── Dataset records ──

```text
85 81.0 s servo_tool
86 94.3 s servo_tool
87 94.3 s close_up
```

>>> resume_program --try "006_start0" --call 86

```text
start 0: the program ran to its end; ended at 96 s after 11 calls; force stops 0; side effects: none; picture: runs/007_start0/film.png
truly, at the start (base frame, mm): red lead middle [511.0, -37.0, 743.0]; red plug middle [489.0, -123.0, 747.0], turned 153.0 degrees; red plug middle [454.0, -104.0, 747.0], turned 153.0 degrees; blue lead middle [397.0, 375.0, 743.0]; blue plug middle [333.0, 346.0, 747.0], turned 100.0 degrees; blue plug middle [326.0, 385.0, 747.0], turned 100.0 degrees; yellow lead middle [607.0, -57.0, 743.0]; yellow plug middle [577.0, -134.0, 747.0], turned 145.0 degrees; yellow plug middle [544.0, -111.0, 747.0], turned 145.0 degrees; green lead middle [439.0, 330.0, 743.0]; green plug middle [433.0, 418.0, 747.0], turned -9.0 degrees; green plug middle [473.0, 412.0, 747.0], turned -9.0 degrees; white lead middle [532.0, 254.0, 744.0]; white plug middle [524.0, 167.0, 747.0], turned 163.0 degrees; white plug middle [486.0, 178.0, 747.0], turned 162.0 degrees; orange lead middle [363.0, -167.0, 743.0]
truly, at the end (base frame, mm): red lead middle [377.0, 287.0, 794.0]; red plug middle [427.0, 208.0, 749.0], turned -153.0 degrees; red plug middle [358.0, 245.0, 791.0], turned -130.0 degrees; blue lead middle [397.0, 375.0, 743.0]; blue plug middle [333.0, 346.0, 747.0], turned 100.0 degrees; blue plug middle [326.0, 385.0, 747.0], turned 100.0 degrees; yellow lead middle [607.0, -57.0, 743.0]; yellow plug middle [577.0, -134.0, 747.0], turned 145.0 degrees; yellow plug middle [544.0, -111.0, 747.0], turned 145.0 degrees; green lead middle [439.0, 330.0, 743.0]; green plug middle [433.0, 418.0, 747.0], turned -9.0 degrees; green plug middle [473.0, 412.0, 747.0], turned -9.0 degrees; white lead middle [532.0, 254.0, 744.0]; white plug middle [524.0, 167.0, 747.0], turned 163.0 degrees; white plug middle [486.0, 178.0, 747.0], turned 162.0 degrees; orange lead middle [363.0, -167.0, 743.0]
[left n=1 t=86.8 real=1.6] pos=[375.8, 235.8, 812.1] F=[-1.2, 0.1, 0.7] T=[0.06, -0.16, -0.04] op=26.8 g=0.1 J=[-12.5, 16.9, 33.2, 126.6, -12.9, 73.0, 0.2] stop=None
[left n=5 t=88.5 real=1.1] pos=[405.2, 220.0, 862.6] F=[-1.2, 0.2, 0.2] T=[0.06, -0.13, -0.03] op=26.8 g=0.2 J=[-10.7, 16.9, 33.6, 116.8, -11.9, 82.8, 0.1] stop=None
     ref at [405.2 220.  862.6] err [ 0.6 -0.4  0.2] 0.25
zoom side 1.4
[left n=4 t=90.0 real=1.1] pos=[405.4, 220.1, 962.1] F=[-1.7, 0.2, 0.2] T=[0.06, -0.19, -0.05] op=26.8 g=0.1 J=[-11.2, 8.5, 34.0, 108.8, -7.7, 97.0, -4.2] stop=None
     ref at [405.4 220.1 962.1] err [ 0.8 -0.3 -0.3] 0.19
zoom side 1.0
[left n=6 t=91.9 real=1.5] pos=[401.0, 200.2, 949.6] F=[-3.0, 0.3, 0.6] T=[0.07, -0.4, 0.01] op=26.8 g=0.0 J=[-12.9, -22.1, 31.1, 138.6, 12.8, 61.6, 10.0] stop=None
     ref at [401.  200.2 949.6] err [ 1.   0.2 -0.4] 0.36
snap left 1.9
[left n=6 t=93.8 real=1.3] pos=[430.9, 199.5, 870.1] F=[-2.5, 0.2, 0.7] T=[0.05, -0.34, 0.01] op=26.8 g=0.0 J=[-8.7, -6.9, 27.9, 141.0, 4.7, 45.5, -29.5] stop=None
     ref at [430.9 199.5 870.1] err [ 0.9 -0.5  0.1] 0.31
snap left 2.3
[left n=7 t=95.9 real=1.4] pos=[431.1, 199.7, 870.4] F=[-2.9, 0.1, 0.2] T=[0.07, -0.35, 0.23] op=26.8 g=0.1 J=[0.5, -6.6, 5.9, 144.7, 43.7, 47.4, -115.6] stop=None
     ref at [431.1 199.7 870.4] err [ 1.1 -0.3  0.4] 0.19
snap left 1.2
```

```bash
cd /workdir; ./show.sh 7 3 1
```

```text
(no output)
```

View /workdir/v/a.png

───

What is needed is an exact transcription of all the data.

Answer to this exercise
```text
85 81.0 s servo_tool
86 94.3 s servo_tool
87 94.3 s close_up
```

>>> resume_program --try "006_start0" --call 86

```text
start 0: the program ran to its end; ended at 96 s after 11 calls; force stops 0; side effects: none; picture: runs/007_start0/film.png
truly, at the start (base frame, mm): red lead middle [511.0, -37.0, 743.0]; red plug middle [489.0, -123.0, 747.0], turned 153.0 degrees; red plug middle [454.0, -104.0, 747.0], turned 153.0 degrees; blue lead middle [397.0, 375.0, 743.0]; blue plug middle [333.0, 346.0, 747.0], turned 100.0 degrees; blue plug middle [326.0, 385.0, 747.0], turned 100.0 degrees; yellow lead middle [607.0, -57.0, 743.0]; yellow plug middle [577.0, -134.0, 747.0], turned 145.0 degrees; yellow plug middle [544.0, -111.0, 747.0], turned 145.0 degrees; green lead middle [439.0, 330.0, 743.0]; green plug middle [433.0, 418.0, 747.0], turned -9.0 degrees; green plug middle [473.0, 412.0, 747.0], turned -9.0 degrees; white lead middle [532.0, 254.0, 744.0]; white plug middle [524.0, 167.0, 747.0], turned 163.0 degrees; white plug middle [486.0, 178.0, 747.0], turned 162.0 degrees; orange lead middle [363.0, -167.0, 743.0]
truly, at the end (base frame, mm): red lead middle [377.0, 287.0, 794.0]; red plug middle [427.0, 208.0, 749.0], turned -153.0 degrees; red plug middle [358.0, 245.0, 791.0], turned -130.0 degrees; blue lead middle [397.0, 375.0, 743.0]; blue plug middle [333.0, 346.0, 747.0], turned 100.0 degrees; blue plug middle [326.0, 385.0, 747.0], turned 100.0 degrees; yellow lead middle [607.0, -57.0, 743.0]; yellow plug middle [577.0, -134.0, 747.0], turned 145.0 degrees; yellow plug middle [544.0, -111.0, 747.0], turned 145.0 degrees; green lead middle [439.0, 330.0, 743.0]; green plug middle [433.0, 418.0, 747.0], turned -9.0 degrees; green plug middle [473.0, 412.0, 747.0], turned -9.0 degrees; white lead middle [532.0, 254.0, 744.0]; white plug middle [524.0, 167.0, 747.0], turned 163.0 degrees; white plug middle [486.0, 178.0, 747.0], turned 162.0 degrees; orange lead middle [363.0, -167.0, 743.0]
[left n=1 t=86.8 real=1.6] pos=[375.8, 235.8, 812.1] F=[-1.2, 0.1, 0.7] T=[0.06, -0.16, -0.04] op=26.8 g=0.1 J=[-12.5, 16.9, 33.2, 126.6, -12.9, 73.0, 0.2] stop=None
[left n=5 t=88.5 real=1.1] pos=[405.2, 220.0, 862.6] F=[-1.2, 0.2, 0.2] T=[0.06, -0.13, -0.03] op=26.8 g=0.2 J=[-10.7, 16.9, 33.6, 116.8, -11.9, 82.8, 0.1] stop=None
     ref at [405.2 220.  862.6] err [ 0.6 -0.4  0.2] 0.25
zoom side 1.4
[left n=4 t=90.0 real=1.1] pos=[405.4, 220.1, 962.1] F=[-1.7, 0.2, 0.2] T=[0.06, -0.19, -0.05] op=26.8 g=0.1 J=[-11.2, 8.5, 34.0, 108.8, -7.7, 97.0, -4.2] stop=None
     ref at [405.4 220.1 962.1] err [ 0.8 -0.3 -0.3] 0.19
zoom side 1.0
[left n=6 t=91.9 real=1.5] pos=[401.0, 200.2, 949.6] F=[-3.0, 0.3, 0.6] T=[0.07, -0.4, 0.01] op=26.8 g=0.0 J=[-12.9, -22.1, 31.1, 138.6, 12.8, 61.6, 10.0] stop=None
     ref at [401.  200.2 949.6] err [ 1.   0.2 -0.4] 0.36
snap left 1.9
[left n=6 t=93.8 real=1.3] pos=[430.9, 199.5, 870.1] F=[-2.5, 0.2, 0.7] T=[0.05, -0.34, 0.01] op=26.8 g=0.0 J=[-8.7, -6.9, 27.9, 141.0, 4.7, 45.5, -29.5] stop=None
     ref at [430.9 199.5 870.1] err [ 0.9 -0.5  0.1] 0.31
snap left 2.3
[left n=7 t=95.9 real=1.4] pos=[431.1, 199.7, 870.4] F=[-2.9, 0.1, 0.2] T=[0.07, -0.35, 0.23] op=26.8 g=0.1 J=[0.5, -6.6, 5.9, 144.7, 43.7, 47.4, -115.6] stop=None
     ref at [431.1 199.7 870.4] err [ 1.1 -0.3  0.4] 0.19
snap left 1.2
```

```bash
cd /workdir; ./show.sh 7 3 1
```

```text
(no output)
```

View /workdir/v/a.png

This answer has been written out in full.